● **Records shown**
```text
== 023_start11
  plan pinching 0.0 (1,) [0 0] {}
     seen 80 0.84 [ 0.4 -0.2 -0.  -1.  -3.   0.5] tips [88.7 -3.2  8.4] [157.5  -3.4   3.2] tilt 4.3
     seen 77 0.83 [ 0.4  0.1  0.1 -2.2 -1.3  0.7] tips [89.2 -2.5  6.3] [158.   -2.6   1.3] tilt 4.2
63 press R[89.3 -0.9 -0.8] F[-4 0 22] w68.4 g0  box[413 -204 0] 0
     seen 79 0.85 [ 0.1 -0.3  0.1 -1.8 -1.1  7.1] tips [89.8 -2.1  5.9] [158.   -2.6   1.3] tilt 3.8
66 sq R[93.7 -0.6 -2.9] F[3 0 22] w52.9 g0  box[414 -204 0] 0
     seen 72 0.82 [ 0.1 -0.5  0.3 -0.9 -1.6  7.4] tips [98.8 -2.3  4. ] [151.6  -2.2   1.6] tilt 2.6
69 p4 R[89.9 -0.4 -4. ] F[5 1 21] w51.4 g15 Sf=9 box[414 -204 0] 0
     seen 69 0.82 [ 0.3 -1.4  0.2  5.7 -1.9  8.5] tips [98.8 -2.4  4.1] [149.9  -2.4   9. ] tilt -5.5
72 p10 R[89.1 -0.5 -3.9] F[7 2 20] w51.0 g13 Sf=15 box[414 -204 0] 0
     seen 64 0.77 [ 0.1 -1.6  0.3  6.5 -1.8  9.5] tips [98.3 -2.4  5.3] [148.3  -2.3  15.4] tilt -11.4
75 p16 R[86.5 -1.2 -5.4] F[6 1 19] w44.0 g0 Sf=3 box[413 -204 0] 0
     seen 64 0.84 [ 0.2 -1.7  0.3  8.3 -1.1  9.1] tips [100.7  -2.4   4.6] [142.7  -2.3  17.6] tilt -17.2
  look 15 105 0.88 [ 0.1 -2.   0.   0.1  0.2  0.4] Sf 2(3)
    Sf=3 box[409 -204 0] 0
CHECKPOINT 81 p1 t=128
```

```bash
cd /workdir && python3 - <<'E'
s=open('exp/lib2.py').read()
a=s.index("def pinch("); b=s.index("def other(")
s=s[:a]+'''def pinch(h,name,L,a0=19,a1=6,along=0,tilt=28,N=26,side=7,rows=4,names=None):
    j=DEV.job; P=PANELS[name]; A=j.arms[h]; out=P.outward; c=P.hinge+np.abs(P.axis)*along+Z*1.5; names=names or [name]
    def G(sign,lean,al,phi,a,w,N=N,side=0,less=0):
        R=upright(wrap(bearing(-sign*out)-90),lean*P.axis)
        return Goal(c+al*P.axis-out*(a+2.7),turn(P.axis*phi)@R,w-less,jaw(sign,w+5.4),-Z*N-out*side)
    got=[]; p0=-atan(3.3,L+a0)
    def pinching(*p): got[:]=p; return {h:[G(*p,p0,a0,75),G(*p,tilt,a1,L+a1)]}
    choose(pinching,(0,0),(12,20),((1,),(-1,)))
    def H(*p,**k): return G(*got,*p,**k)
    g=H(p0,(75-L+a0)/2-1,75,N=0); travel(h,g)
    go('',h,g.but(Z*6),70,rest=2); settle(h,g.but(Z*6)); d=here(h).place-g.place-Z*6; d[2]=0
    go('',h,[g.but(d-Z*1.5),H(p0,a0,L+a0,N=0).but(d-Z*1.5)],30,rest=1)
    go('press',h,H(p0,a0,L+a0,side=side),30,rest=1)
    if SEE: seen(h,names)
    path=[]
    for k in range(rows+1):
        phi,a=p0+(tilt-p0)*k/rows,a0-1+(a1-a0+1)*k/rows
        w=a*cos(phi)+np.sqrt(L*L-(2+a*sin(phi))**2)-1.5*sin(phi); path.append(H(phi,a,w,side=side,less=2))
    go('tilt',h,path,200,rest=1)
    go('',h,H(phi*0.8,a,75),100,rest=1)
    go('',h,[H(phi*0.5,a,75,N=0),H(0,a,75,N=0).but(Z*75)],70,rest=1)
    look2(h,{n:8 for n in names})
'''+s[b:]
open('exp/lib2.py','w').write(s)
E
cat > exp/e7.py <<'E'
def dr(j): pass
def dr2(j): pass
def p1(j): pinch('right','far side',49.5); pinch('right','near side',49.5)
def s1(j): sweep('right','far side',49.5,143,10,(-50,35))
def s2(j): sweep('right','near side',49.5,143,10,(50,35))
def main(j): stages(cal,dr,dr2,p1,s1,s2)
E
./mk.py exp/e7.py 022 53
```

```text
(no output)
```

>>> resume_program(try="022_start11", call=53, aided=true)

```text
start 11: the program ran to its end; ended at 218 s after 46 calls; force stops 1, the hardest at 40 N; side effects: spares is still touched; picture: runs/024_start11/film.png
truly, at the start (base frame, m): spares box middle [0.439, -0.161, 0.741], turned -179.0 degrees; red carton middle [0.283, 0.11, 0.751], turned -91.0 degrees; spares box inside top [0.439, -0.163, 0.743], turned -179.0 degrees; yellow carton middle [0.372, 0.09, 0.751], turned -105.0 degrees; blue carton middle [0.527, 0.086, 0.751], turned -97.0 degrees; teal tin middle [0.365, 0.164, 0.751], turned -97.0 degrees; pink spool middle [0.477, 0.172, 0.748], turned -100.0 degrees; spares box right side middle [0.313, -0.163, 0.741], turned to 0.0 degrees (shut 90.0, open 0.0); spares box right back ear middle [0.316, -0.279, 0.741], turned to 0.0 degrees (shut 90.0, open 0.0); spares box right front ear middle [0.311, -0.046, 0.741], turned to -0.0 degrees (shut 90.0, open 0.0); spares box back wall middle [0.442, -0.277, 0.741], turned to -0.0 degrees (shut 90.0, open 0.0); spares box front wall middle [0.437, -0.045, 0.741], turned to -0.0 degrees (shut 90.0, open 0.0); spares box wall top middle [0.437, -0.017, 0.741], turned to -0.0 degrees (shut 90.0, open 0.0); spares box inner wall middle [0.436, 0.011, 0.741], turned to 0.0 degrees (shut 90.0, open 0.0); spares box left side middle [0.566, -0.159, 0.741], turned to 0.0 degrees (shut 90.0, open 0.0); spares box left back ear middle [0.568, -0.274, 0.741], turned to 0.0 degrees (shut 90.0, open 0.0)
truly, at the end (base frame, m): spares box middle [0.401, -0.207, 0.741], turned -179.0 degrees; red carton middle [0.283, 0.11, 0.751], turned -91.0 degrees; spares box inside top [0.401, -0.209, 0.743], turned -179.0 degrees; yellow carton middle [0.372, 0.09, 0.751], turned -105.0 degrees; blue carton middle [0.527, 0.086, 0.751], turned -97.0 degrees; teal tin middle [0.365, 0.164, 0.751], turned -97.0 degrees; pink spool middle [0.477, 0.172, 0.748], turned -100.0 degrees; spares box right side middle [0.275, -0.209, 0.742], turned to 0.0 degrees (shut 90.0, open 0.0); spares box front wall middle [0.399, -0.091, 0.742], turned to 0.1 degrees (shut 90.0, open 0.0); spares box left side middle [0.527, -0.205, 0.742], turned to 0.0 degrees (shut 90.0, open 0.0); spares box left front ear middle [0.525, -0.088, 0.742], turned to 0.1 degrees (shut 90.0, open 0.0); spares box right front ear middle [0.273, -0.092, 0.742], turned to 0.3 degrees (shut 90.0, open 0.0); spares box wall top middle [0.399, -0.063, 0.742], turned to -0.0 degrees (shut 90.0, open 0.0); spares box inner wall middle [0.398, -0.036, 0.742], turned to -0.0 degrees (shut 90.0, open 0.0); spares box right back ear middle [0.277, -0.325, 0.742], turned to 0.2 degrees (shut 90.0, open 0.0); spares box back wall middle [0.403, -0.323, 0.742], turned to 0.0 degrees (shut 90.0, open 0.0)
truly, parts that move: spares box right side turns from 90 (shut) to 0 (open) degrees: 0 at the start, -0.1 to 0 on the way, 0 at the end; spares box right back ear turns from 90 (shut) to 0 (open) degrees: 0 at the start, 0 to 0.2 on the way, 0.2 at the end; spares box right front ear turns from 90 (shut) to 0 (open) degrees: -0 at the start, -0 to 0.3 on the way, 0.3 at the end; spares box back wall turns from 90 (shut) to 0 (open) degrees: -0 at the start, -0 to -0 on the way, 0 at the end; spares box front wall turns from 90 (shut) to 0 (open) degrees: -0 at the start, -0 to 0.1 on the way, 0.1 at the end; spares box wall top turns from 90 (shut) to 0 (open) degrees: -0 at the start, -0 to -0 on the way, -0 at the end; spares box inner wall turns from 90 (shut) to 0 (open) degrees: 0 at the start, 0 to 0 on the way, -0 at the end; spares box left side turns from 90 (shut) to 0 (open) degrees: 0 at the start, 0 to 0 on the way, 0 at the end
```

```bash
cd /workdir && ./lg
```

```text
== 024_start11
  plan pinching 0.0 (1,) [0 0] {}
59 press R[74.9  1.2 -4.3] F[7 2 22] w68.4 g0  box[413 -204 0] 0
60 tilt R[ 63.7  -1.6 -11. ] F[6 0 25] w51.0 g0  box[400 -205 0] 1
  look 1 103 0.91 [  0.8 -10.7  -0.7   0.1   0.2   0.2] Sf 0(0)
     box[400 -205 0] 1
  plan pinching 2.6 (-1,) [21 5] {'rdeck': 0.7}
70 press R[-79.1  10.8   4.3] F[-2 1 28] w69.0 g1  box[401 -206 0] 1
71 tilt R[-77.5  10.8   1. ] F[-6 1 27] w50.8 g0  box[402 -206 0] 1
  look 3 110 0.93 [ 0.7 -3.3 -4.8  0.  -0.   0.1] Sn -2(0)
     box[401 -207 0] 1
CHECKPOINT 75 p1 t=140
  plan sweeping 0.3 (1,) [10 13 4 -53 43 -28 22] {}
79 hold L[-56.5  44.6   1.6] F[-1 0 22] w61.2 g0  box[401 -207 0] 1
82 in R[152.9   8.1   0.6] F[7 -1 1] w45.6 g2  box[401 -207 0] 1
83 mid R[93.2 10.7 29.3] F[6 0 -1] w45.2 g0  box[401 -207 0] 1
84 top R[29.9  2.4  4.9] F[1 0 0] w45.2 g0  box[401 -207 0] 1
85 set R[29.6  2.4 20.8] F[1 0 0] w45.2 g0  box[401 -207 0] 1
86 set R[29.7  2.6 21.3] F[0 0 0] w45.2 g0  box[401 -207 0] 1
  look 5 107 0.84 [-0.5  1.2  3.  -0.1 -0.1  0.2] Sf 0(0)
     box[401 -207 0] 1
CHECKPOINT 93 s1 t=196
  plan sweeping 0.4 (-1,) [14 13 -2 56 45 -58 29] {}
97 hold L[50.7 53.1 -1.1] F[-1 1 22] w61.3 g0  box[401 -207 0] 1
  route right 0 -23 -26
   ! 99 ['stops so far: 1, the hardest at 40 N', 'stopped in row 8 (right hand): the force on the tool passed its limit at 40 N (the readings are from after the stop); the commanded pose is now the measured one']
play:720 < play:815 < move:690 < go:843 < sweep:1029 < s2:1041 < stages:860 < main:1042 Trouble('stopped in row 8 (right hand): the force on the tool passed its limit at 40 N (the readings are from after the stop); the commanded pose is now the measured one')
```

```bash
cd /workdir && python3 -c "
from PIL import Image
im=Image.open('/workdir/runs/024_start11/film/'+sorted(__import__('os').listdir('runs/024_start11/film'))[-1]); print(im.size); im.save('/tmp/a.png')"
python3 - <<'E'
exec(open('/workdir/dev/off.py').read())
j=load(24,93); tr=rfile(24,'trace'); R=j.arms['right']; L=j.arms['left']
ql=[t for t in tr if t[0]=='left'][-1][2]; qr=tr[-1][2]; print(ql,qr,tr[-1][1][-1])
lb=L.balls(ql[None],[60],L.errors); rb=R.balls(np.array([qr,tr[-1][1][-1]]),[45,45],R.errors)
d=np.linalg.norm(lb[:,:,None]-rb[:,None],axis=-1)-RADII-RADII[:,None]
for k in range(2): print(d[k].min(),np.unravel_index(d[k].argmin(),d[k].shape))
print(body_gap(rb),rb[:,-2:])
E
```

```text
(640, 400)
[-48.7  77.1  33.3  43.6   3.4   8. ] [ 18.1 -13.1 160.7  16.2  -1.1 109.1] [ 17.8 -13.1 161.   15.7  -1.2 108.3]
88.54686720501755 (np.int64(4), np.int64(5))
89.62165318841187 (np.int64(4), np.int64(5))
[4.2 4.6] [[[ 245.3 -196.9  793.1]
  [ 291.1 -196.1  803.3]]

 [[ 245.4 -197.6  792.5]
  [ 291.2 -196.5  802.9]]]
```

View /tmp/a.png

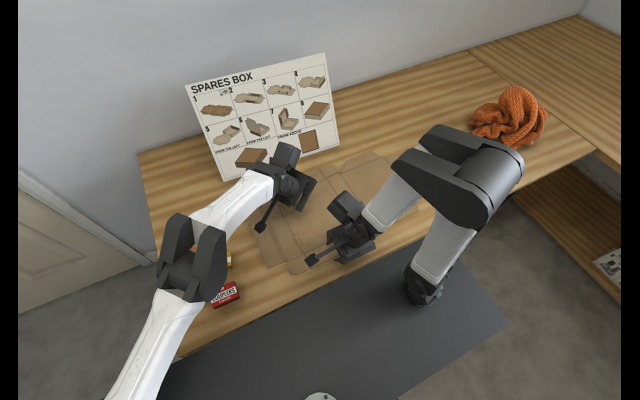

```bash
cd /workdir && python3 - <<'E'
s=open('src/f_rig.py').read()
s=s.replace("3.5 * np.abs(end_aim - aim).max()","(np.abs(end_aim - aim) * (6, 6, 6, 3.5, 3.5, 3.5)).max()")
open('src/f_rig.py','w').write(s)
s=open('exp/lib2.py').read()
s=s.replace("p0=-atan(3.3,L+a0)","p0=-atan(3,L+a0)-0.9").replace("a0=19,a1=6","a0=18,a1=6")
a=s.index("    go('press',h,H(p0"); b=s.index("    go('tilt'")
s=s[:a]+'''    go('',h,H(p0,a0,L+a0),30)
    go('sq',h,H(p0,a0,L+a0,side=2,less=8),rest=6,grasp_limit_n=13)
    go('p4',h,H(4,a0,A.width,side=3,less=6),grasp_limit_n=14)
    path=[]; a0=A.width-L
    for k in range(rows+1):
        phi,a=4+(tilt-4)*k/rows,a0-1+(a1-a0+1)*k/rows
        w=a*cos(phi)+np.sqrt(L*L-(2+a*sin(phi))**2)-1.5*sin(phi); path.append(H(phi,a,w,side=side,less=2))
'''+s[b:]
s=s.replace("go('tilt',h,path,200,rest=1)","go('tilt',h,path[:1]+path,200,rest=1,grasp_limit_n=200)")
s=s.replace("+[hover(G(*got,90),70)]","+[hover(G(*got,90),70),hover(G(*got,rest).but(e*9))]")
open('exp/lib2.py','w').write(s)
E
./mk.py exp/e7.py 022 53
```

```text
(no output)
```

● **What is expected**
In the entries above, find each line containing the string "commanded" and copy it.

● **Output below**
   ! 99 ['stops so far: 1, the hardest at 40 N', 'stopped in row 8 (right hand): the force on the tool passed its limit at 40 N (the readings are from after the stop); the commanded pose is now the measured one']
play:720 < play:815 < move:690 < go:843 < sweep:1029 < s2:1041 < stages:860 < main:1042 Trouble('stopped in row 8 (right hand): the force on the tool passed its limit at 40 N (the readings are from after the stop); the commanded pose is now the measured one')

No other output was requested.